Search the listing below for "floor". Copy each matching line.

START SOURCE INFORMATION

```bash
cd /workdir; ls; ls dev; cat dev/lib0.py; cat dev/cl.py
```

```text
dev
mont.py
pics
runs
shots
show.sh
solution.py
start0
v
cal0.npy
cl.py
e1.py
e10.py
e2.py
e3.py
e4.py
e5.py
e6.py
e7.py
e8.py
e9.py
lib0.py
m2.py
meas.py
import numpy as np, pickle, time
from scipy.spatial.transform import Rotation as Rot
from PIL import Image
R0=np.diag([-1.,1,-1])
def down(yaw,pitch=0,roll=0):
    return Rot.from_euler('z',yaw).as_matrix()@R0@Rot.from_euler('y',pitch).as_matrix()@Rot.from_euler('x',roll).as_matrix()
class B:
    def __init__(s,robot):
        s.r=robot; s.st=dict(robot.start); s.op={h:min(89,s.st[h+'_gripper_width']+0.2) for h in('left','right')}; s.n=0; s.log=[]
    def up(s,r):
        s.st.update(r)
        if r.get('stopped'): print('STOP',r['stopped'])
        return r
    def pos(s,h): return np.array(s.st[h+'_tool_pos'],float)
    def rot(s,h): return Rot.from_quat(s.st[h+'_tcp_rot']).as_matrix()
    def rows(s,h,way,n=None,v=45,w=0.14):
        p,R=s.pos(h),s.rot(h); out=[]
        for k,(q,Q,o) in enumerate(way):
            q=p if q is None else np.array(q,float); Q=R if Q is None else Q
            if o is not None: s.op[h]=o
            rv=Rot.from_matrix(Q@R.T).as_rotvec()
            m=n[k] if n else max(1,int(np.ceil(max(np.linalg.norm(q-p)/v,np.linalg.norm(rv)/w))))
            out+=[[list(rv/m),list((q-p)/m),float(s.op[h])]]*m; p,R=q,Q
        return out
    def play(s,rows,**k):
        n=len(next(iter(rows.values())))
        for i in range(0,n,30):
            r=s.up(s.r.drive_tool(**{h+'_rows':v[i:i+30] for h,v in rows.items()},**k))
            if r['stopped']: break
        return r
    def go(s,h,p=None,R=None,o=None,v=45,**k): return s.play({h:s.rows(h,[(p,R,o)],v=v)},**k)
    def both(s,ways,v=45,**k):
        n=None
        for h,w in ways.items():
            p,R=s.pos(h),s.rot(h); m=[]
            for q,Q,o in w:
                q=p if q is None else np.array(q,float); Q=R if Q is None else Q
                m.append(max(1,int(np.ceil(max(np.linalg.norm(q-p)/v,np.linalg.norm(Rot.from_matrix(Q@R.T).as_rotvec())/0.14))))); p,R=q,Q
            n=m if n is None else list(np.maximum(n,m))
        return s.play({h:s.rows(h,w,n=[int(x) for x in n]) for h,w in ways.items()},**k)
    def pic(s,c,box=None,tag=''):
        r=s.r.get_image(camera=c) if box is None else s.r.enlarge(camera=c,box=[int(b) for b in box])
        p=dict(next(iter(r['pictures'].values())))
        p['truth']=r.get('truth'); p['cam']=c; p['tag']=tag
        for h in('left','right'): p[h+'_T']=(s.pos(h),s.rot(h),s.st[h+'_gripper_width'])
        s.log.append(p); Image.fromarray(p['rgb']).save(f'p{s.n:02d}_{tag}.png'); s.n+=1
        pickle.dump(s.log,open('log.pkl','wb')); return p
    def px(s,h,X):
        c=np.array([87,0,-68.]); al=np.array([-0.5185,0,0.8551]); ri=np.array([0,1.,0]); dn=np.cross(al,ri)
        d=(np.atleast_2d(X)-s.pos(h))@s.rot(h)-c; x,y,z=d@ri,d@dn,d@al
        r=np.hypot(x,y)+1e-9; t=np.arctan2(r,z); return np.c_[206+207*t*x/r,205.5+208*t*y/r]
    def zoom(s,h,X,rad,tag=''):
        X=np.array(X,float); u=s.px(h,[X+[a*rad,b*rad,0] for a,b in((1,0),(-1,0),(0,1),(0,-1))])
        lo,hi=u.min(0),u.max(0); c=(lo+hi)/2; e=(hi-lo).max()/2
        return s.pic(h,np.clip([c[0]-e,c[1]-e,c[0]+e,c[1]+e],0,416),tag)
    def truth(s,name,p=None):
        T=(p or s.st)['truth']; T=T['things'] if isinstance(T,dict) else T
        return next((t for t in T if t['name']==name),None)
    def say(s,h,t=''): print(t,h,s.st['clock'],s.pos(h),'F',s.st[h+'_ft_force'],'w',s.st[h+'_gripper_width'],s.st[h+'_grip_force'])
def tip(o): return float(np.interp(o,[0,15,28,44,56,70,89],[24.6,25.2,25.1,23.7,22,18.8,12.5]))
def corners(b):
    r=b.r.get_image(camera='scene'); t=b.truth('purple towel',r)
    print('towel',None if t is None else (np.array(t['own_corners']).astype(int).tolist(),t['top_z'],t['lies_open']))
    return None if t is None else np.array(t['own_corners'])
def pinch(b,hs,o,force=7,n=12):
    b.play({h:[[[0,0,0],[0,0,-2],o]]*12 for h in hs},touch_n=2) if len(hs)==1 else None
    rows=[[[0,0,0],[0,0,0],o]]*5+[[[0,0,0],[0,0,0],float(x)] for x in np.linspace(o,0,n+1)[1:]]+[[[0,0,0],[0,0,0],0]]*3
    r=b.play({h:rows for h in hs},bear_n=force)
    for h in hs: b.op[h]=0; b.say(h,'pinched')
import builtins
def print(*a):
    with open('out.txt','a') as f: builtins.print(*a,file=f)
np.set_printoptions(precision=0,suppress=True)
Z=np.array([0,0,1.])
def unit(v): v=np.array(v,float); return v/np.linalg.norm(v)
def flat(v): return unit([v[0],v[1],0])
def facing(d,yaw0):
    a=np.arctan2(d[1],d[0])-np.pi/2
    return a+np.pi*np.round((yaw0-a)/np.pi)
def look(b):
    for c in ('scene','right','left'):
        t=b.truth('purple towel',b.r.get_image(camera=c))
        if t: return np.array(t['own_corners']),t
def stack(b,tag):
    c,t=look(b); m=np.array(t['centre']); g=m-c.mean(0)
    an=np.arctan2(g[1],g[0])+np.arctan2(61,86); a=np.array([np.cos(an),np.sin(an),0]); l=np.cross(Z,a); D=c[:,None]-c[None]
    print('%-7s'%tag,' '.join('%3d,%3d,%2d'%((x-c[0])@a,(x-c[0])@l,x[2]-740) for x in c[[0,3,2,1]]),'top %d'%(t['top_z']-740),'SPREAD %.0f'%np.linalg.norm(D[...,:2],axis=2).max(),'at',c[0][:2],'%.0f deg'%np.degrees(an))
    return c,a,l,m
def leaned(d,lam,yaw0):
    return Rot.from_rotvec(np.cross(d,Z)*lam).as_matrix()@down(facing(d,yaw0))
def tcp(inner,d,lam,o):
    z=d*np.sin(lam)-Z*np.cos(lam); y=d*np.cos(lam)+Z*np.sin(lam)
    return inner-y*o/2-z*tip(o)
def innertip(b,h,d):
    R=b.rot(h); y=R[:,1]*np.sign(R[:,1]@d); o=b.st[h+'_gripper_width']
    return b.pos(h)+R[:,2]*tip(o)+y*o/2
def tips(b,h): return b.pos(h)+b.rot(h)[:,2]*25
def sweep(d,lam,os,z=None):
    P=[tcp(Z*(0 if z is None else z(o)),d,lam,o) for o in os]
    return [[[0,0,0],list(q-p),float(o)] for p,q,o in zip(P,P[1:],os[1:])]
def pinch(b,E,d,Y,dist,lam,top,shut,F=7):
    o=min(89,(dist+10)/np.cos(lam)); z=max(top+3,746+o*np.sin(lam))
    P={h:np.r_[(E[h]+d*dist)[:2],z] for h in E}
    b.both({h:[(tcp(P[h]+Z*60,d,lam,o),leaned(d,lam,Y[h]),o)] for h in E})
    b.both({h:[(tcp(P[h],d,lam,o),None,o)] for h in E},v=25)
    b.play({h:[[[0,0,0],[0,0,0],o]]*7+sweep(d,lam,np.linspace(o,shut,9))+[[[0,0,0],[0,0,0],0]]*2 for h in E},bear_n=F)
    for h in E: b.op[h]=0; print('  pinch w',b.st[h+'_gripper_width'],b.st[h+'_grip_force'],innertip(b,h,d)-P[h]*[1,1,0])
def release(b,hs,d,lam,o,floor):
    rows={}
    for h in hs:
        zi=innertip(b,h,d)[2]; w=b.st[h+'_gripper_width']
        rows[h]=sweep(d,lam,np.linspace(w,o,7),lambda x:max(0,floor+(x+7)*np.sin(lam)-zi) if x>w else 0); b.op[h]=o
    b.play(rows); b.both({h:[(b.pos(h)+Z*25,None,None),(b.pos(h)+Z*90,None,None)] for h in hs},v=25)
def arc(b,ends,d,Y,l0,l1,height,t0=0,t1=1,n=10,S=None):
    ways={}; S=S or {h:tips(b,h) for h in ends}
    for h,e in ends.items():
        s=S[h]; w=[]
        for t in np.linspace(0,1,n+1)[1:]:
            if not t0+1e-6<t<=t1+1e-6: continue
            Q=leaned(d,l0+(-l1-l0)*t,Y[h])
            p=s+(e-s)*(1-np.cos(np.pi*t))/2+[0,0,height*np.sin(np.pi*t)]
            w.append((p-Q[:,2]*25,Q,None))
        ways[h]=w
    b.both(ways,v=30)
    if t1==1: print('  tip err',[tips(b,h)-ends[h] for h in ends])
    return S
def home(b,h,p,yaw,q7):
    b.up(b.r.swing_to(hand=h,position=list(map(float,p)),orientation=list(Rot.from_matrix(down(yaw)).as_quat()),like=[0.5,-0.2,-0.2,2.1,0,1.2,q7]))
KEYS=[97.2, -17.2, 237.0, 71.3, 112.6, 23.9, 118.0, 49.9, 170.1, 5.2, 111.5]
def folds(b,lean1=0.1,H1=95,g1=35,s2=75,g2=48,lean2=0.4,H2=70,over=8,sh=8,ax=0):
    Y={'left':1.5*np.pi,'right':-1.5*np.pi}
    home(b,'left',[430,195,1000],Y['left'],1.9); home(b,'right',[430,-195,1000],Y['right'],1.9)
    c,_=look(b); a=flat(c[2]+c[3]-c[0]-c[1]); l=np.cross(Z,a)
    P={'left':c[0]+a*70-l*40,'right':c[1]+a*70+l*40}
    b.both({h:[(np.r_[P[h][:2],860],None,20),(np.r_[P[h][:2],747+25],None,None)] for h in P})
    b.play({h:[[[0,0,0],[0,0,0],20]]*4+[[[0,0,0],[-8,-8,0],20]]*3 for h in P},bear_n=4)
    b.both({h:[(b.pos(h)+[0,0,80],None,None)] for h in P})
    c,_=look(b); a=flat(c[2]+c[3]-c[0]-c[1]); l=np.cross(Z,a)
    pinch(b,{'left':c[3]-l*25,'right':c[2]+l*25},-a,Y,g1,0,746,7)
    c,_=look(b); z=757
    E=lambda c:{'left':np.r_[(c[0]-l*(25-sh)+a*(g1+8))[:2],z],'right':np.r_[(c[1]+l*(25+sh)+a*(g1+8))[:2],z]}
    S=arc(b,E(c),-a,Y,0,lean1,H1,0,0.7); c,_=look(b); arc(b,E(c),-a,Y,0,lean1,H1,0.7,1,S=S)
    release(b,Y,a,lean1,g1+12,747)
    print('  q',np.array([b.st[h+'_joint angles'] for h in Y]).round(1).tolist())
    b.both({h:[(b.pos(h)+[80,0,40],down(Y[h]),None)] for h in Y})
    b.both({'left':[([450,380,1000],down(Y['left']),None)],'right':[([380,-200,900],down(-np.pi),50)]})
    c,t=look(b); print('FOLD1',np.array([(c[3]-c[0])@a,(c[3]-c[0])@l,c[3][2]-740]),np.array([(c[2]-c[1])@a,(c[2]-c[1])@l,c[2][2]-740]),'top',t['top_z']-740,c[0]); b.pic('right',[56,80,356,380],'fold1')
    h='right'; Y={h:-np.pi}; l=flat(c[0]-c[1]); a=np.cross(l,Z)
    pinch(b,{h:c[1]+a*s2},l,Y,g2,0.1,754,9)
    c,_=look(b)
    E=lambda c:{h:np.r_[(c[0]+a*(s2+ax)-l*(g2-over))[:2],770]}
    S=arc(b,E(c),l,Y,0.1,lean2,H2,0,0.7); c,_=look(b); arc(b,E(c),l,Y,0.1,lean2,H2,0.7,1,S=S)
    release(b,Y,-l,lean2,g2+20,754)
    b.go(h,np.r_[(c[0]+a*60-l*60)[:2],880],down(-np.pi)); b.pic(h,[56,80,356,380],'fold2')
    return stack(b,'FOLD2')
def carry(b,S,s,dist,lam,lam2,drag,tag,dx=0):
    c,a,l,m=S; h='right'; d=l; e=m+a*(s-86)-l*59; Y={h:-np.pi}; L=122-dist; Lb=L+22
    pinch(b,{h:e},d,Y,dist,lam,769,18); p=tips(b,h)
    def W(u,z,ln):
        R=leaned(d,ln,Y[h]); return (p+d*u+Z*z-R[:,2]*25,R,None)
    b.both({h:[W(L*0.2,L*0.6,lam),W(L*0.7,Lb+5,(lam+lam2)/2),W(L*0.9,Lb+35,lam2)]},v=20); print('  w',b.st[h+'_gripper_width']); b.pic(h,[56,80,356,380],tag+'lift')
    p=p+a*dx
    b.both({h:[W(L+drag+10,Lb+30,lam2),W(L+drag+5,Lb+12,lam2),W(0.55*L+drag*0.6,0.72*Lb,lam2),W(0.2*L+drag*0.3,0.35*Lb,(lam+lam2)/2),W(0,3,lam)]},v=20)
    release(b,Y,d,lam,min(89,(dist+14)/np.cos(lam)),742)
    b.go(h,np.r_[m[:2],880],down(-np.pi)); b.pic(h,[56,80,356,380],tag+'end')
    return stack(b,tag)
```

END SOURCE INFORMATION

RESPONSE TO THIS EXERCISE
def release(b,hs,d,lam,o,floor):
        rows[h]=sweep(d,lam,np.linspace(w,o,7),lambda x:max(0,floor+(x+7)*np.sin(lam)-zi) if x>w else 0); b.op[h]=o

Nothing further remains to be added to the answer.